4.0 out of 5 stars Mixed Feelings About This Book,January 17, 2012

As one who was brought up with Herbert Simon and”satisficing,” I have mixed feelings about this book. As an intelligence professional I know for a fact that corrupt politicians have zero interest in the facts, only in what will profit them personally in the short-term. As much as I would like to see integrity restored as the core value of government, economy, and society, in the larger context in which we live this book is a curiosity.

There are gems and it is certainly worth reading, but as one other reviewer points out, it is not the easiest reading nor the most delightful. Here is what I got out of it (my summary notes, I donate all books right after I read them, to a nearby university).
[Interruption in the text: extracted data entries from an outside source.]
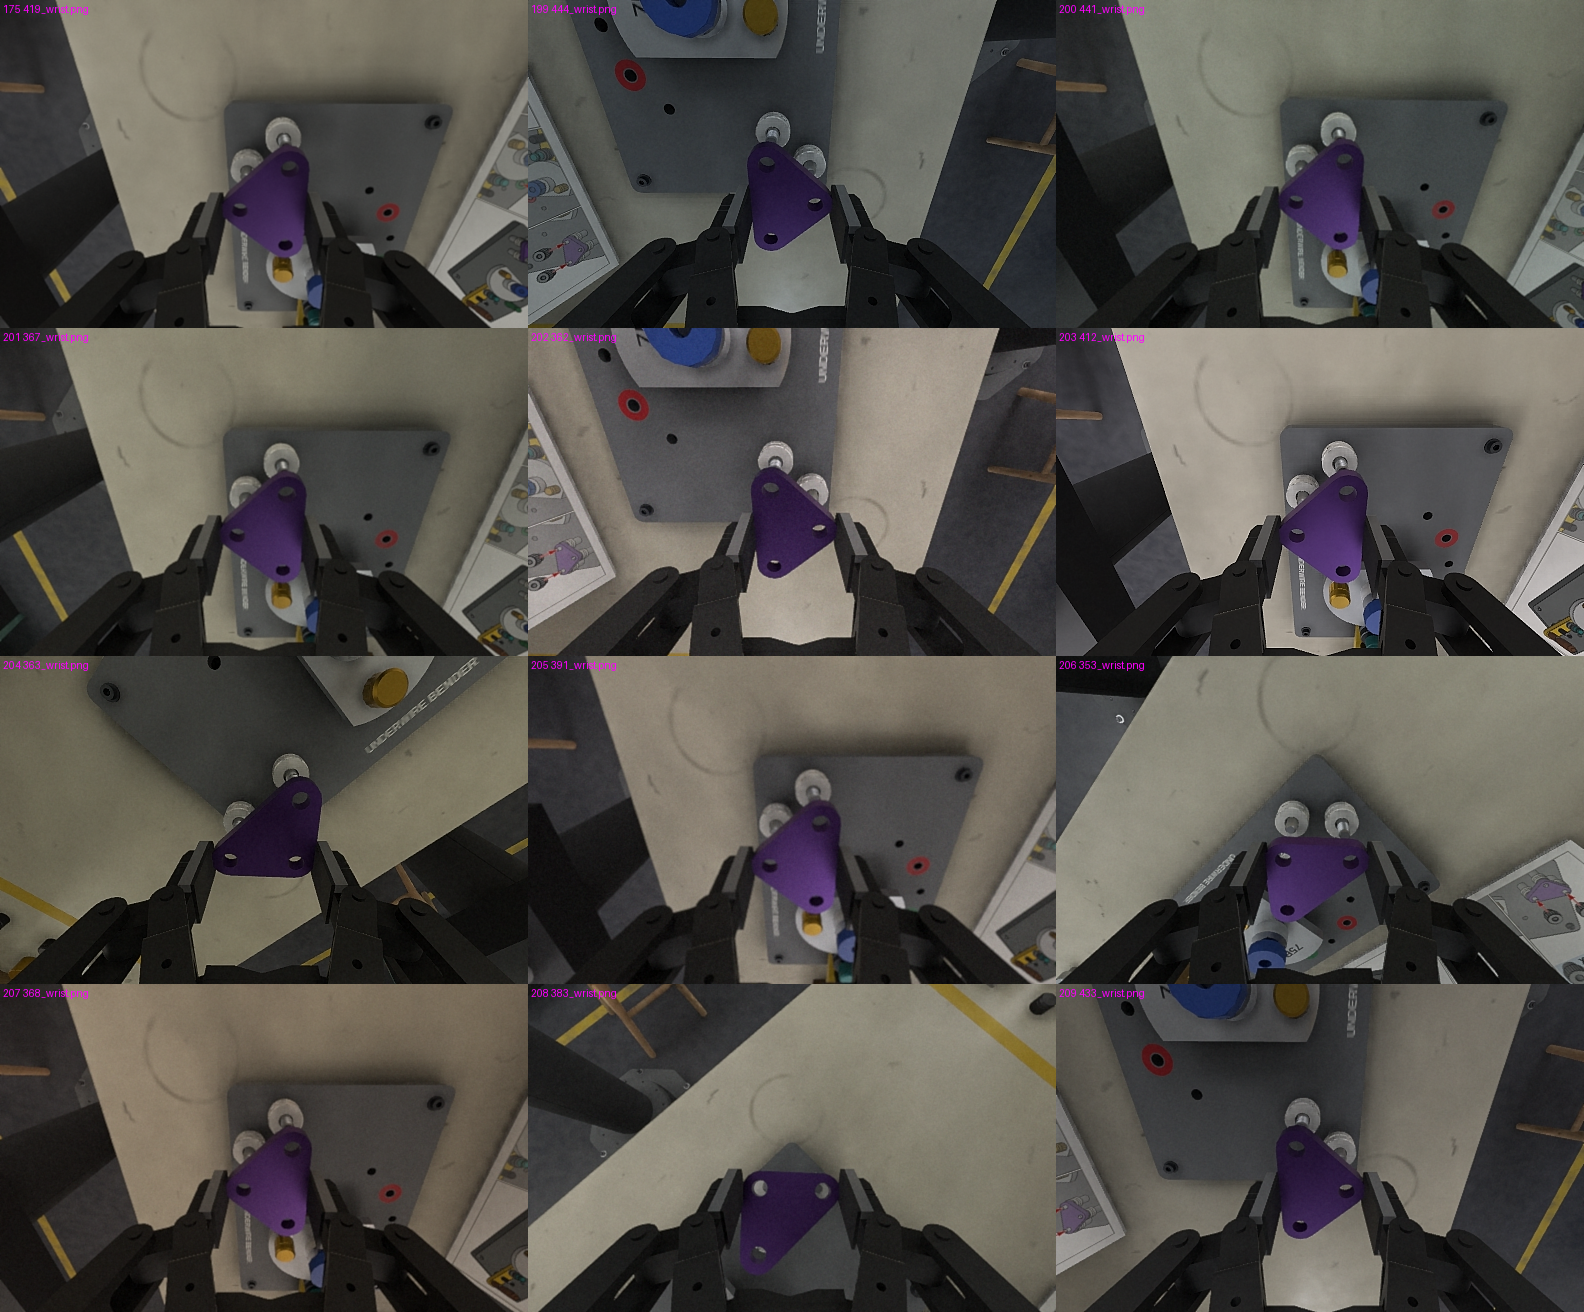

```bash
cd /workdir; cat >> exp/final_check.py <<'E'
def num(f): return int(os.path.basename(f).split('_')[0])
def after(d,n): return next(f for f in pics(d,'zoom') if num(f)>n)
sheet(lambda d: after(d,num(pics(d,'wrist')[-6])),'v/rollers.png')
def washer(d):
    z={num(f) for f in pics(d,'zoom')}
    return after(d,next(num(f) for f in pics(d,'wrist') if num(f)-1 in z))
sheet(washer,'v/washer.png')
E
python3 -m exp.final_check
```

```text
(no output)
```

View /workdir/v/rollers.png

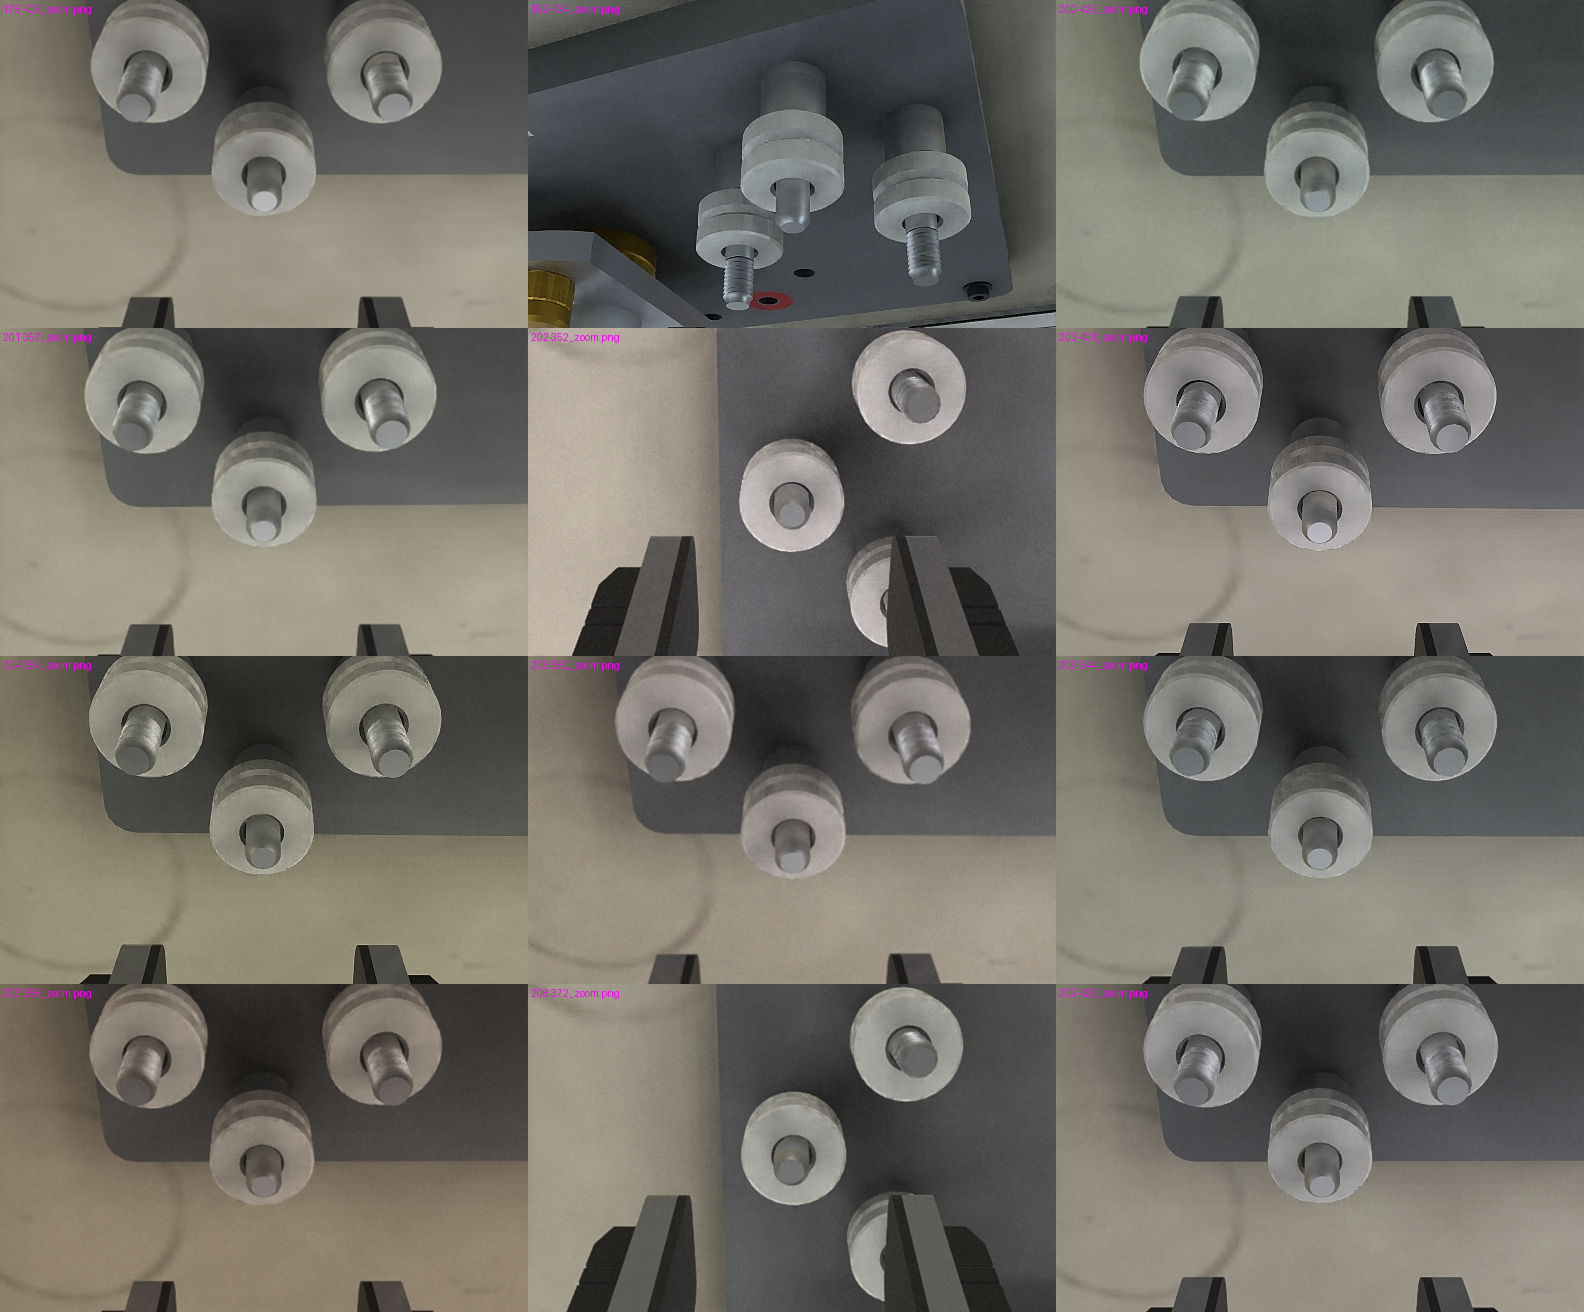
For those instances when BOTH intelligence (decision-support) officers and their clients (politicians, policy makers, acquisition managers, operational commanders) have integrity–a condition that does not exist today, this book is very useful as a training aid.

01 It strives to provide a deeper understanding of judgments and choices by humans.
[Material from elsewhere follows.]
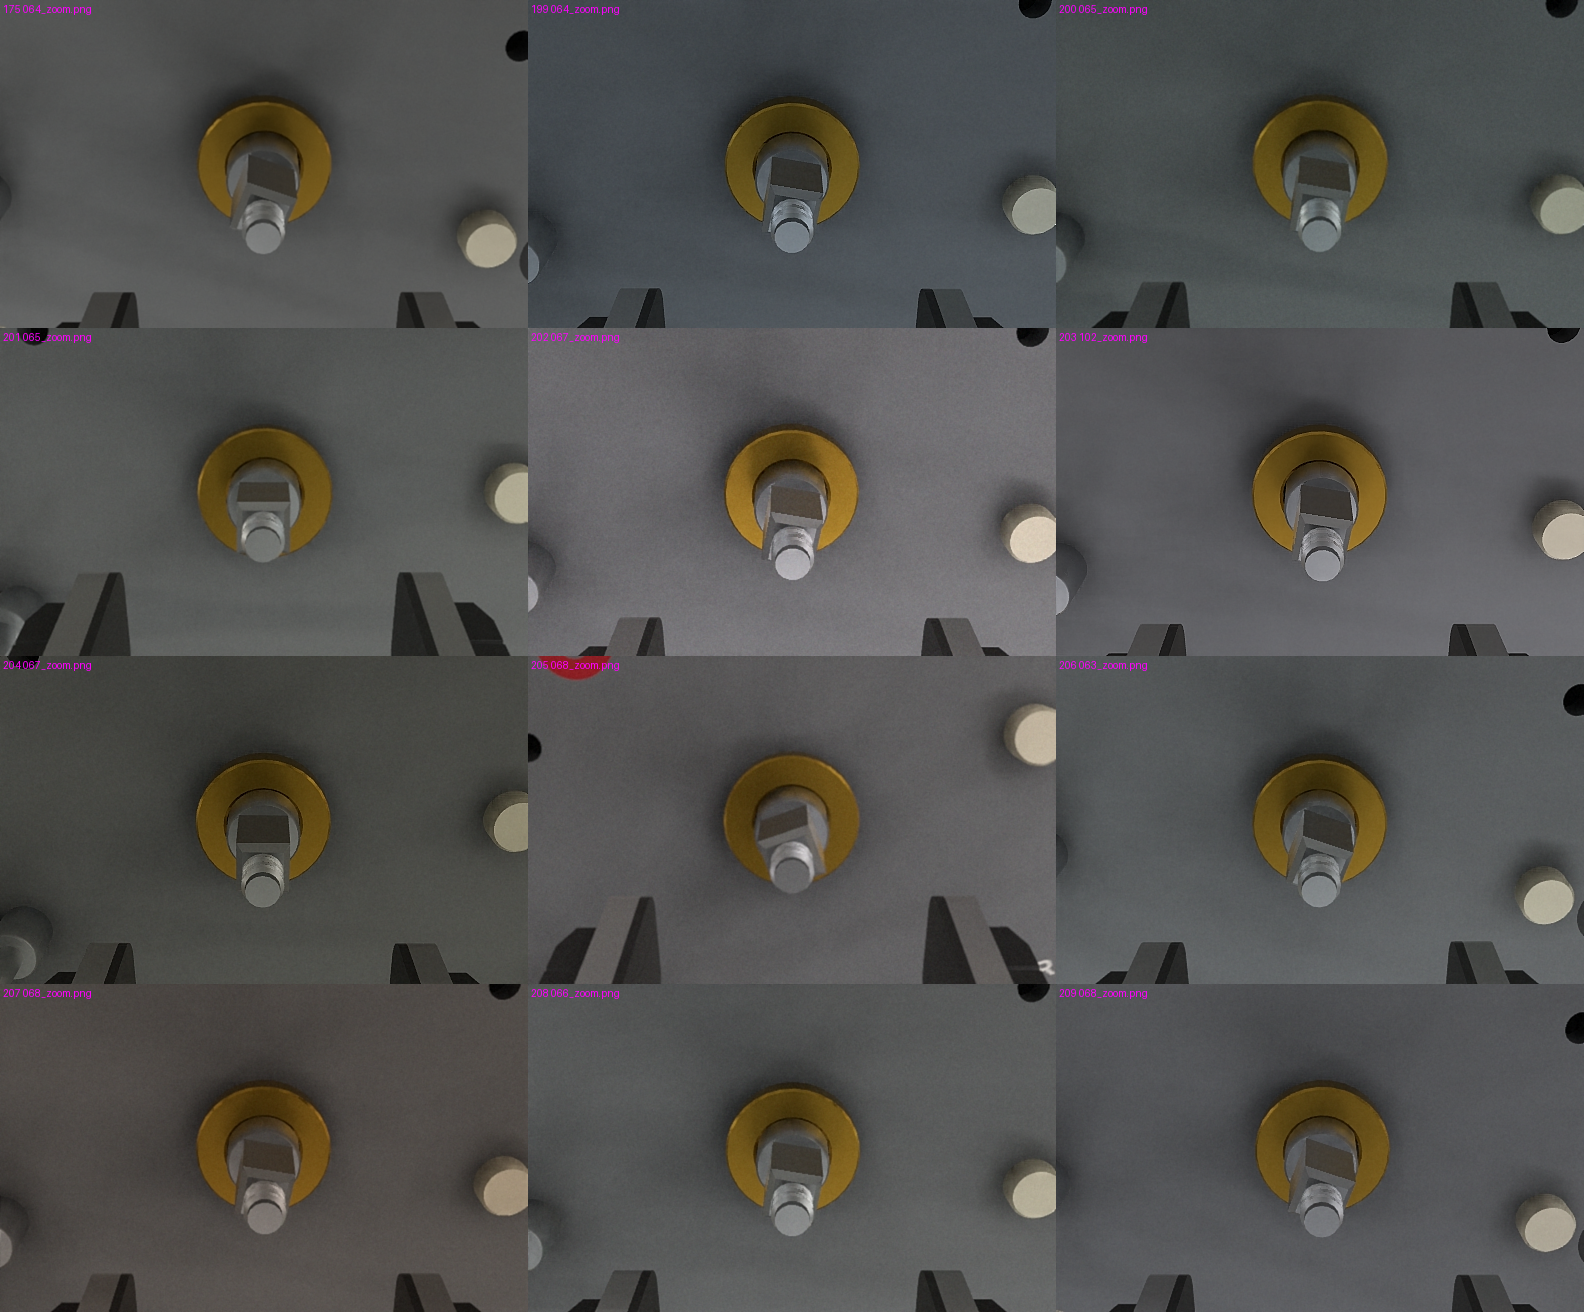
02 It fully documents the biases of intuition (judgment informed by past cases)

03 It documents the fact that decision making under uncertainty leads to humans being too prone to believe findings based on inadequate evidence, and too prone to avoid collecting a sufficiency of observations or research findings by others.
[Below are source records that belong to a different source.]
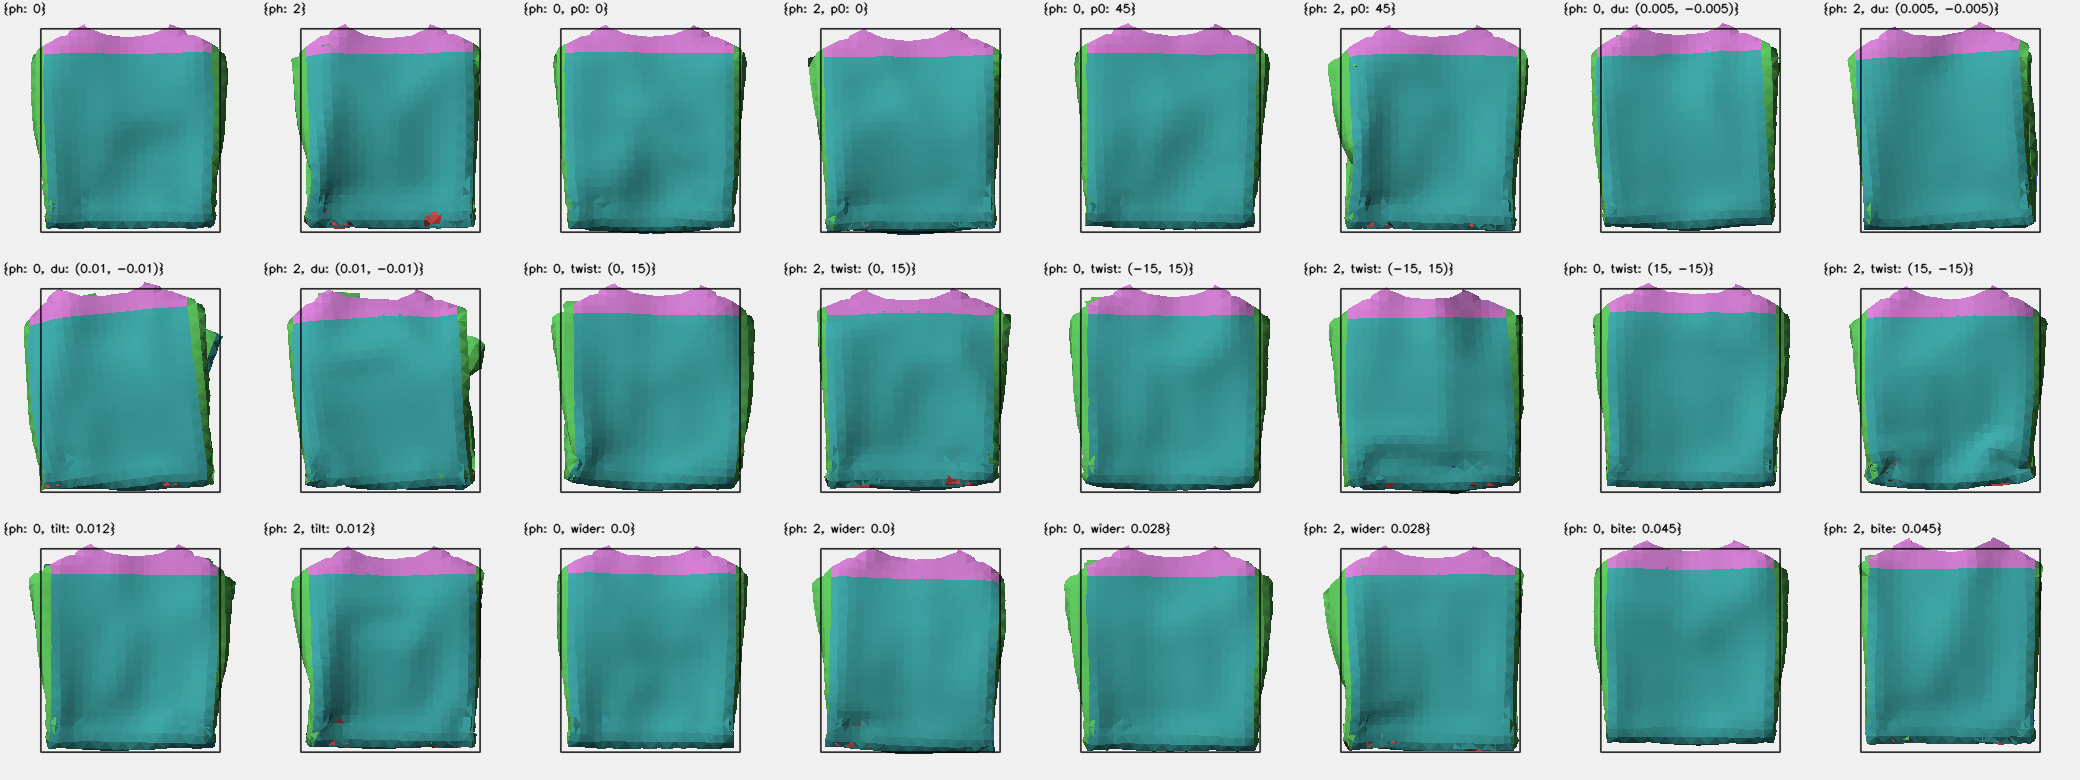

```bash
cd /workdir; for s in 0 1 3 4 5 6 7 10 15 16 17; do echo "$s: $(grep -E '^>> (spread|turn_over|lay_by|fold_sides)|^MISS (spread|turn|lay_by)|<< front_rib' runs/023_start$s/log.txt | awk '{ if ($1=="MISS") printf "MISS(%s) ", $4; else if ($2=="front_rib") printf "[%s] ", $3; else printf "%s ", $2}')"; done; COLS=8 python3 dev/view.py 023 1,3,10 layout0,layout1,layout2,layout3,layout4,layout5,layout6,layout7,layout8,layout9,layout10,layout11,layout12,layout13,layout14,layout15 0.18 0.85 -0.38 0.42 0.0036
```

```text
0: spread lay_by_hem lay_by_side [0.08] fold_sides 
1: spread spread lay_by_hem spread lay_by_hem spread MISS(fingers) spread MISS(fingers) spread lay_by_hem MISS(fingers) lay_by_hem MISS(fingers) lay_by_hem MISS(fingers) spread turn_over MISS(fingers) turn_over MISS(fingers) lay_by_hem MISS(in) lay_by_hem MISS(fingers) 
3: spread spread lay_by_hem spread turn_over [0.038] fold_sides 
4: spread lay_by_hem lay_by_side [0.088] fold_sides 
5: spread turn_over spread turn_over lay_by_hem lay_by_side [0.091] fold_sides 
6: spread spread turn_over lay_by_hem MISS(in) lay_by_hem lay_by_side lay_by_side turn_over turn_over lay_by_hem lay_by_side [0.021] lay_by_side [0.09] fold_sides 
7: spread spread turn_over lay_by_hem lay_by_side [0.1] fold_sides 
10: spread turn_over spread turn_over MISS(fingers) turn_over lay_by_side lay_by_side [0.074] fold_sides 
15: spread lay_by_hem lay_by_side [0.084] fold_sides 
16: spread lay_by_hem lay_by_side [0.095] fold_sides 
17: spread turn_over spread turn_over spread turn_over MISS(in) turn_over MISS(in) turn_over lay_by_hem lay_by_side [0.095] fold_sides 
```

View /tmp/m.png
The essence of the book is the author's distinction between System 1 and System 2.

System 1 is automatic, fact, and falls prey to illusions.

System 2 is controlled, slow, requires attention, and is easily distracted.

Conclusions about judgment heuristics (rules of thumb):

HARD to think statistically

EASY to think associatively

We have EXCESS CONFIDENCE in what we think we know, and a deep, deep, deep inability to acknowledge our ignorance.

Humans DEVIATE from rational model with two major CORRUPTIONS:

01 Treat problems in isolation instead of as part of a systemic whole

02 Treat problems in relation to framing effects that distort perceptions with inconsequential trivia

QUOTE (34): We found that people, when engaged in a mental sprint, may become effectively blind.”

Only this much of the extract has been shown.